Since its discovery, the aryl hydrocarbon receptor (AhR) has been recognized as an integral component of the carcinogenic process initiated by smoke-born polycyclic aromatic hydrocarbons and other carcinogens that result from incomplete combustion. The AhR regulates the expression of a group of genes encoding phase I cytochrome P450 monooxygenases, phase II conjugating enzymes, and phase III metabolite transporters that metabolize and dispose of PAH carcinogens, while also causing a limited level of reactive, mutagenic intermediates. Despite the pivotal importance of the AhR in the carcinogenic process in human lung, the underlying molecular mechanisms controlling AhR expression are not well established. Recently, we identified four novel variants of a repeat polymorphism, including two previously unreported single-nucleotide polymorphisms within the repeat, of the human AHR gene and have established a new method for analyzing them. These novel polymorphisms occur in a critical control region of the proximal promoter that contains multiple binding sites for specificity protein transcription factors. Our central hypothesis is tha these newly characterized AHR gene polymorphisms affect the transcriptional regulation of AhR expression, which in turn leads to altered expression and inducibility of the carcinogen-bioactivating enzymes as well as phase II and III pathways of deactivation.
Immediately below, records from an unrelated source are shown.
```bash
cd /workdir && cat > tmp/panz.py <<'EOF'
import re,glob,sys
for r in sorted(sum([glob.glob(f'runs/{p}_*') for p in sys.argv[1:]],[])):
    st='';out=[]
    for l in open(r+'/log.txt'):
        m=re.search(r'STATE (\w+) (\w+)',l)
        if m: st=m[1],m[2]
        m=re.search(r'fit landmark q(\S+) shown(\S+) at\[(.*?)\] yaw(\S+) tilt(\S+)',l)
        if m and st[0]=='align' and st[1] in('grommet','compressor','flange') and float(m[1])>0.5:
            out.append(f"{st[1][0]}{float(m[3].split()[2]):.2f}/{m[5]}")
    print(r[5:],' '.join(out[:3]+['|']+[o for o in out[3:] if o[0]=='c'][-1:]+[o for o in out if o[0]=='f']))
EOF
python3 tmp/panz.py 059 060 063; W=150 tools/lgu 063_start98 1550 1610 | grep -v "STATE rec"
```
The specific aims of our application are: 1) to determine the allelic frequencies of these novel polymorphisms of the AHR gene in normal tissue from lung cancer patients, and 2) to determine the roles of these novel polymorphisms in the transcriptional regulation of AhR expression. We will perform in vitro assays of transcription factor binding and AHR promoter activities in a lung tumor cell line and determine allelic expression of AhR mRNA in normal lung tissue from individuals heterozygous for these polymorphisms. These studies will determine the importance of novel polymorphisms in the AHR gene promoter on AhR expression and may ultimately lead to a clearer understanding of the genetic susceptibility to lung cancer.
Lung cancer continues to be a major public health concern and the leading cause of cancer-related death. Cigarette smoking has been identified as a major risk factor for the development of lung cancer, yet only about 10 to 20% of long-term smokers develop the disease. The susceptibility of some individuals to lung cancer is believed to be determined to a significant extent by the genetic makeup of the individuals. The aryl hydrocarbon receptor (AhR) is a key regulator of the deactivation of smoke-born carcinogens. Recently, we have identified novel variants of a repeat polymorphism in the AHR gene that are associated with the level of AhR expression. This project will begin the investigation of our hypothesis that these polymorphisms affect the level of AhR, the metabolism of carcinogens, and hence the genetic susceptibility to lung cancer.